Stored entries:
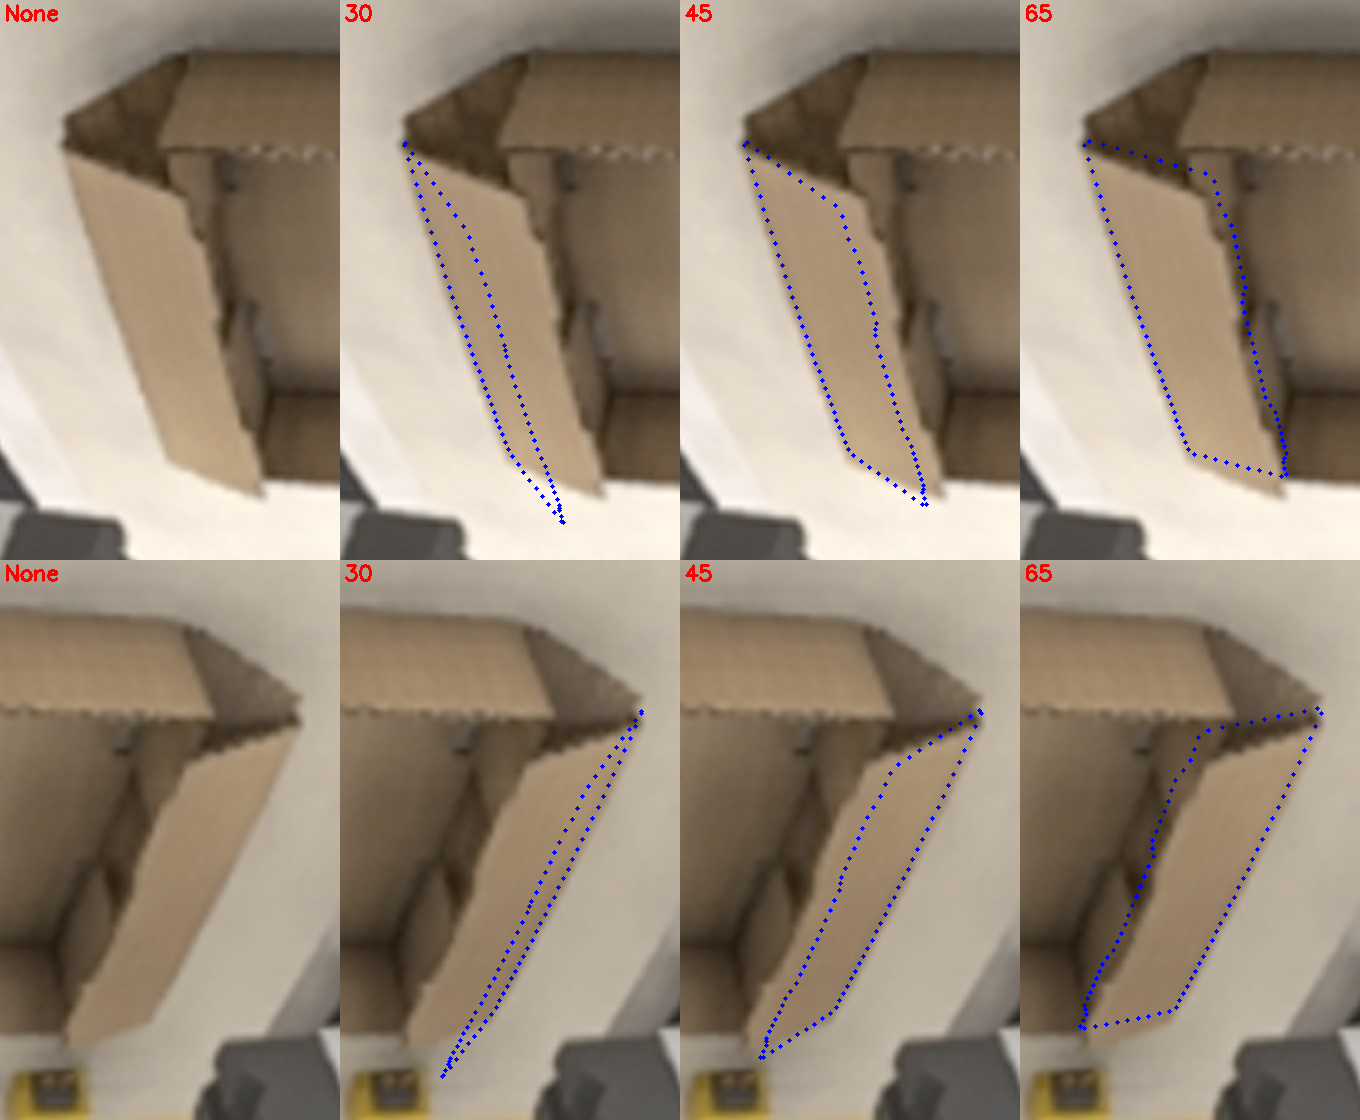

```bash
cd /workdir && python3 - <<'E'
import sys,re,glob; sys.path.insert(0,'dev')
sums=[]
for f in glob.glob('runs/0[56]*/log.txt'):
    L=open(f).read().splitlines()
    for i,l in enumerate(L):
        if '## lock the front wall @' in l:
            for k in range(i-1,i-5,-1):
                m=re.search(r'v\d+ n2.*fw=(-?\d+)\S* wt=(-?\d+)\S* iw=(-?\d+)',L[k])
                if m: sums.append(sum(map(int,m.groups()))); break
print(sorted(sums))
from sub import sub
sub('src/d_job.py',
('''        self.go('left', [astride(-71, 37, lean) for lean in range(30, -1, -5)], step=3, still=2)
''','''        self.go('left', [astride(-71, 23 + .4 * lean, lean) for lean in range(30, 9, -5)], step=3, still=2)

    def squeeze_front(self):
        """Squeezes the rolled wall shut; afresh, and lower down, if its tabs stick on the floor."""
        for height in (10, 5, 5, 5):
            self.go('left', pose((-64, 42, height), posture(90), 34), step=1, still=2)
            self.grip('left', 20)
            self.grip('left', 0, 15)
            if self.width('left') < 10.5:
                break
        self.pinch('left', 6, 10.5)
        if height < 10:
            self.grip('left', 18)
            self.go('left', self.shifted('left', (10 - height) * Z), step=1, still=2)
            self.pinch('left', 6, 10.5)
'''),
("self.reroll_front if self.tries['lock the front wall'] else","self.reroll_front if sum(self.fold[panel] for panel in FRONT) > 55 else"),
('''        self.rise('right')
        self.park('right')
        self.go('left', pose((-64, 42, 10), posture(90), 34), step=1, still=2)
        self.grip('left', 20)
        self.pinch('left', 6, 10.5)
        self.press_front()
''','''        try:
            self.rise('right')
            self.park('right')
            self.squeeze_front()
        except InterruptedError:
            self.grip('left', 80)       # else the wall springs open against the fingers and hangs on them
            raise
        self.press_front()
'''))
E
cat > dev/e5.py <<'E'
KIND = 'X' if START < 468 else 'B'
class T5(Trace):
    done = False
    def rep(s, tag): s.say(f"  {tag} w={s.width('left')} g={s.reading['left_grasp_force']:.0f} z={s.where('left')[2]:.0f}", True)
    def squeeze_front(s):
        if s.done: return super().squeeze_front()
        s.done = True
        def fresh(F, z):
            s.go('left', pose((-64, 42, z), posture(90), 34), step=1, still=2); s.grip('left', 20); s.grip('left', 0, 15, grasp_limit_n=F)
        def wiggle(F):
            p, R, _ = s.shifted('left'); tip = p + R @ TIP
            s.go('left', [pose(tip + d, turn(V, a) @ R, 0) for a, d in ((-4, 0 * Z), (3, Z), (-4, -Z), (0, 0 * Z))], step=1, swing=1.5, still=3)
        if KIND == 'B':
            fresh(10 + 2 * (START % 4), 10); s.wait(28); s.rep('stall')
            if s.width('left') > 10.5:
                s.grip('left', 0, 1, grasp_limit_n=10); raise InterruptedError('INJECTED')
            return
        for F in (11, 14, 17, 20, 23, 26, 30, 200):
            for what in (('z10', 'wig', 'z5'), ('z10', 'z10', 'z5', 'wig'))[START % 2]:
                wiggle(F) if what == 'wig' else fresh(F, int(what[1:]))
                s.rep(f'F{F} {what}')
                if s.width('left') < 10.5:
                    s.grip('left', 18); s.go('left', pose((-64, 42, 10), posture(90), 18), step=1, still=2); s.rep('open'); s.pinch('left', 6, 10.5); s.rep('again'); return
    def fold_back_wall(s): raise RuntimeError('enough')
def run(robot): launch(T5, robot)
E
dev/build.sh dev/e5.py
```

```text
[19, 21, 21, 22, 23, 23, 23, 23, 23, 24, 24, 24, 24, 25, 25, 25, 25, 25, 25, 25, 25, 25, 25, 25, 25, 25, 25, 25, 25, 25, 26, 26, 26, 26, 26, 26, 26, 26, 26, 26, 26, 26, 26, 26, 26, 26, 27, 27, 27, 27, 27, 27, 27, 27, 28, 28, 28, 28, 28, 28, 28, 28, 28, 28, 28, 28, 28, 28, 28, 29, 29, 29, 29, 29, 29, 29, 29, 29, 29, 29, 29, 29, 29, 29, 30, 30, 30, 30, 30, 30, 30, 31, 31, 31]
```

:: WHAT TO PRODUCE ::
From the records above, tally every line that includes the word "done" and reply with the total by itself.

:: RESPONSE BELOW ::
3